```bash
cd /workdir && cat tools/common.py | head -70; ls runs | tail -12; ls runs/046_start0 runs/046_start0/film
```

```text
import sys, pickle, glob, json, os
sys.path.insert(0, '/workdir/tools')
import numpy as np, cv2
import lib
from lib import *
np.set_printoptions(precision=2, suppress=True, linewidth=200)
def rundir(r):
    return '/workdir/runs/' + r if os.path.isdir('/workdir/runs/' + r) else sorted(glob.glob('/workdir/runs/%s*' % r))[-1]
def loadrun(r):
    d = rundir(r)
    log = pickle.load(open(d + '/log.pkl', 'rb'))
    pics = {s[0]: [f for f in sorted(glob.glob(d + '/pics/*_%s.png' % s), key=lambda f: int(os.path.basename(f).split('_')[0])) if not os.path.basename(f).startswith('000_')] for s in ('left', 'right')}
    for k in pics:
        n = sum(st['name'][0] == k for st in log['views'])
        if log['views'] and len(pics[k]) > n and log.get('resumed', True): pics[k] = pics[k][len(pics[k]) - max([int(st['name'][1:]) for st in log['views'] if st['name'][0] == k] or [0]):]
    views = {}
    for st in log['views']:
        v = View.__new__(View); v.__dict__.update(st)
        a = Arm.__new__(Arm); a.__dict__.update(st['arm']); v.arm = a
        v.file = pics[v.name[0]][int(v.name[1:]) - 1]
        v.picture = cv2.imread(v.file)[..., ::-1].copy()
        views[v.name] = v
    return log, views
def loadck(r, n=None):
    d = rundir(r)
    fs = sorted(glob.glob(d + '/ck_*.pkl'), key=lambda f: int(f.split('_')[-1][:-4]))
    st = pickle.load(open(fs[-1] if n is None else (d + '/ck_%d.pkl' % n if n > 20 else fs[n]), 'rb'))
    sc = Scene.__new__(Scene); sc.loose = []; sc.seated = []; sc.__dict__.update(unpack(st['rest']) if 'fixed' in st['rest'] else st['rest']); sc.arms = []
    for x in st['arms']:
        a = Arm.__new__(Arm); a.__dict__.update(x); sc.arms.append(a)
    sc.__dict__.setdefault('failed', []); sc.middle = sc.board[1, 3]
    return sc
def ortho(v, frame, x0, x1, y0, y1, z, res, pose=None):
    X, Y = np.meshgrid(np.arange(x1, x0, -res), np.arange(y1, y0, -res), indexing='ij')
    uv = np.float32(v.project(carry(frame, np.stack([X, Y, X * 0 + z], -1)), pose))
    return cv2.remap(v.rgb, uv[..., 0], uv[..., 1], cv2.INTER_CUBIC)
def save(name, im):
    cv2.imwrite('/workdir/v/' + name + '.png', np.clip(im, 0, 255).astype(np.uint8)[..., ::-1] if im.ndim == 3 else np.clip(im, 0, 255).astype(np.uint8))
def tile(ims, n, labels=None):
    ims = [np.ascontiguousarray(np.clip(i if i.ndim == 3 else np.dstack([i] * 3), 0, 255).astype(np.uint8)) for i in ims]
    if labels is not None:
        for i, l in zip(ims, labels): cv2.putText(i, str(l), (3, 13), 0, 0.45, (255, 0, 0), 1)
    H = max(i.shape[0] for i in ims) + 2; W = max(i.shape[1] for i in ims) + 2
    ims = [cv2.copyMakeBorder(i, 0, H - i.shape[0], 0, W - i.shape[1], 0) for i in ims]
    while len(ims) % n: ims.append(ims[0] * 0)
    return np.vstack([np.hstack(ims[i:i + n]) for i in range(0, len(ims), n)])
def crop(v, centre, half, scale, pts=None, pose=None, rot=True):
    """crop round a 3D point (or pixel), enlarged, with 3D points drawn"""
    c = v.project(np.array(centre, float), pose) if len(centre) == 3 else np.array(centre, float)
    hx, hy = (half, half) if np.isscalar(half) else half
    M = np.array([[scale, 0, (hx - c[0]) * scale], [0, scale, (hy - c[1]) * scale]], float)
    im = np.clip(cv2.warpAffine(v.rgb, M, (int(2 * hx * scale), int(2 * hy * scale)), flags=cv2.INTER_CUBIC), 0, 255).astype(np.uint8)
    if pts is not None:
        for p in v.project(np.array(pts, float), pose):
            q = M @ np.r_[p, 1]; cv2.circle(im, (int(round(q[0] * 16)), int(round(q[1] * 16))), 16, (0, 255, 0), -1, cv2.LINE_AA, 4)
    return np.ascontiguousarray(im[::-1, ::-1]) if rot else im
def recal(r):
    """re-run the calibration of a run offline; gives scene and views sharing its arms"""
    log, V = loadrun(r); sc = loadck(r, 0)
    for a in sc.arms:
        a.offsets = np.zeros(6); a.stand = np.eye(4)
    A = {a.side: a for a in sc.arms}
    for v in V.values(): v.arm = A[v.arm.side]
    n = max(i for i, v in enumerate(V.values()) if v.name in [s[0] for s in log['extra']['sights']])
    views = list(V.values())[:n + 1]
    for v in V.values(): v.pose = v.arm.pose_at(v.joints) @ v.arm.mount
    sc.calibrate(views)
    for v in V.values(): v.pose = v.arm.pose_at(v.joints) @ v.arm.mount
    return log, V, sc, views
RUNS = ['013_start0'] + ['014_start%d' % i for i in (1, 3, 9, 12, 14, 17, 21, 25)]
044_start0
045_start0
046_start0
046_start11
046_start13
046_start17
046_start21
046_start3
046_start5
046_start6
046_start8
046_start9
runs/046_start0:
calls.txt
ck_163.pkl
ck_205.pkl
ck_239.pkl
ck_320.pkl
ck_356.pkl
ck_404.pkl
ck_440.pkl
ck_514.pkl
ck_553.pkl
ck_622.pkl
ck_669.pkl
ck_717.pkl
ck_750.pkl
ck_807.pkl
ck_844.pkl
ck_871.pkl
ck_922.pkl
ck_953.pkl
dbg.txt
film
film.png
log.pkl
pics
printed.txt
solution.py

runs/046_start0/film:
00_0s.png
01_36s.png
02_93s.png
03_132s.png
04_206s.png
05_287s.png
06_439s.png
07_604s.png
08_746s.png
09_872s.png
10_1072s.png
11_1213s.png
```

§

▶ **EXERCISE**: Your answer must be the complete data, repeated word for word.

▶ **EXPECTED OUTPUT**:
```bash
cd /workdir && cat tools/common.py | head -70; ls runs | tail -12; ls runs/046_start0 runs/046_start0/film
```

```text
import sys, pickle, glob, json, os
sys.path.insert(0, '/workdir/tools')
import numpy as np, cv2
import lib
from lib import *
np.set_printoptions(precision=2, suppress=True, linewidth=200)
def rundir(r):
    return '/workdir/runs/' + r if os.path.isdir('/workdir/runs/' + r) else sorted(glob.glob('/workdir/runs/%s*' % r))[-1]
def loadrun(r):
    d = rundir(r)
    log = pickle.load(open(d + '/log.pkl', 'rb'))
    pics = {s[0]: [f for f in sorted(glob.glob(d + '/pics/*_%s.png' % s), key=lambda f: int(os.path.basename(f).split('_')[0])) if not os.path.basename(f).startswith('000_')] for s in ('left', 'right')}
    for k in pics:
        n = sum(st['name'][0] == k for st in log['views'])
        if log['views'] and len(pics[k]) > n and log.get('resumed', True): pics[k] = pics[k][len(pics[k]) - max([int(st['name'][1:]) for st in log['views'] if st['name'][0] == k] or [0]):]
    views = {}
    for st in log['views']:
        v = View.__new__(View); v.__dict__.update(st)
        a = Arm.__new__(Arm); a.__dict__.update(st['arm']); v.arm = a
        v.file = pics[v.name[0]][int(v.name[1:]) - 1]
        v.picture = cv2.imread(v.file)[..., ::-1].copy()
        views[v.name] = v
    return log, views
def loadck(r, n=None):
    d = rundir(r)
    fs = sorted(glob.glob(d + '/ck_*.pkl'), key=lambda f: int(f.split('_')[-1][:-4]))
    st = pickle.load(open(fs[-1] if n is None else (d + '/ck_%d.pkl' % n if n > 20 else fs[n]), 'rb'))
    sc = Scene.__new__(Scene); sc.loose = []; sc.seated = []; sc.__dict__.update(unpack(st['rest']) if 'fixed' in st['rest'] else st['rest']); sc.arms = []
    for x in st['arms']:
        a = Arm.__new__(Arm); a.__dict__.update(x); sc.arms.append(a)
    sc.__dict__.setdefault('failed', []); sc.middle = sc.board[1, 3]
    return sc
def ortho(v, frame, x0, x1, y0, y1, z, res, pose=None):
    X, Y = np.meshgrid(np.arange(x1, x0, -res), np.arange(y1, y0, -res), indexing='ij')
    uv = np.float32(v.project(carry(frame, np.stack([X, Y, X * 0 + z], -1)), pose))
    return cv2.remap(v.rgb, uv[..., 0], uv[..., 1], cv2.INTER_CUBIC)
def save(name, im):
    cv2.imwrite('/workdir/v/' + name + '.png', np.clip(im, 0, 255).astype(np.uint8)[..., ::-1] if im.ndim == 3 else np.clip(im, 0, 255).astype(np.uint8))
def tile(ims, n, labels=None):
    ims = [np.ascontiguousarray(np.clip(i if i.ndim == 3 else np.dstack([i] * 3), 0, 255).astype(np.uint8)) for i in ims]
    if labels is not None:
        for i, l in zip(ims, labels): cv2.putText(i, str(l), (3, 13), 0, 0.45, (255, 0, 0), 1)
    H = max(i.shape[0] for i in ims) + 2; W = max(i.shape[1] for i in ims) + 2
    ims = [cv2.copyMakeBorder(i, 0, H - i.shape[0], 0, W - i.shape[1], 0) for i in ims]
    while len(ims) % n: ims.append(ims[0] * 0)
    return np.vstack([np.hstack(ims[i:i + n]) for i in range(0, len(ims), n)])
def crop(v, centre, half, scale, pts=None, pose=None, rot=True):
    """crop round a 3D point (or pixel), enlarged, with 3D points drawn"""
    c = v.project(np.array(centre, float), pose) if len(centre) == 3 else np.array(centre, float)
    hx, hy = (half, half) if np.isscalar(half) else half
    M = np.array([[scale, 0, (hx - c[0]) * scale], [0, scale, (hy - c[1]) * scale]], float)
    im = np.clip(cv2.warpAffine(v.rgb, M, (int(2 * hx * scale), int(2 * hy * scale)), flags=cv2.INTER_CUBIC), 0, 255).astype(np.uint8)
    if pts is not None:
        for p in v.project(np.array(pts, float), pose):
            q = M @ np.r_[p, 1]; cv2.circle(im, (int(round(q[0] * 16)), int(round(q[1] * 16))), 16, (0, 255, 0), -1, cv2.LINE_AA, 4)
    return np.ascontiguousarray(im[::-1, ::-1]) if rot else im
def recal(r):
    """re-run the calibration of a run offline; gives scene and views sharing its arms"""
    log, V = loadrun(r); sc = loadck(r, 0)
    for a in sc.arms:
        a.offsets = np.zeros(6); a.stand = np.eye(4)
    A = {a.side: a for a in sc.arms}
    for v in V.values(): v.arm = A[v.arm.side]
    n = max(i for i, v in enumerate(V.values()) if v.name in [s[0] for s in log['extra']['sights']])
    views = list(V.values())[:n + 1]
    for v in V.values(): v.pose = v.arm.pose_at(v.joints) @ v.arm.mount
    sc.calibrate(views)
    for v in V.values(): v.pose = v.arm.pose_at(v.joints) @ v.arm.mount
    return log, V, sc, views
RUNS = ['013_start0'] + ['014_start%d' % i for i in (1, 3, 9, 12, 14, 17, 21, 25)]
044_start0
045_start0
046_start0
046_start11
046_start13
046_start17
046_start21
046_start3
046_start5
046_start6
046_start8
046_start9
runs/046_start0:
calls.txt
ck_163.pkl
ck_205.pkl
ck_239.pkl
ck_320.pkl
ck_356.pkl
ck_404.pkl
ck_440.pkl
ck_514.pkl
ck_553.pkl
ck_622.pkl
ck_669.pkl
ck_717.pkl
ck_750.pkl
ck_807.pkl
ck_844.pkl
ck_871.pkl
ck_922.pkl
ck_953.pkl
dbg.txt
film
film.png
log.pkl
pics
printed.txt
solution.py

runs/046_start0/film:
00_0s.png
01_36s.png
02_93s.png
03_132s.png
04_206s.png
05_287s.png
06_439s.png
07_604s.png
08_746s.png
09_872s.png
10_1072s.png
11_1213s.png
```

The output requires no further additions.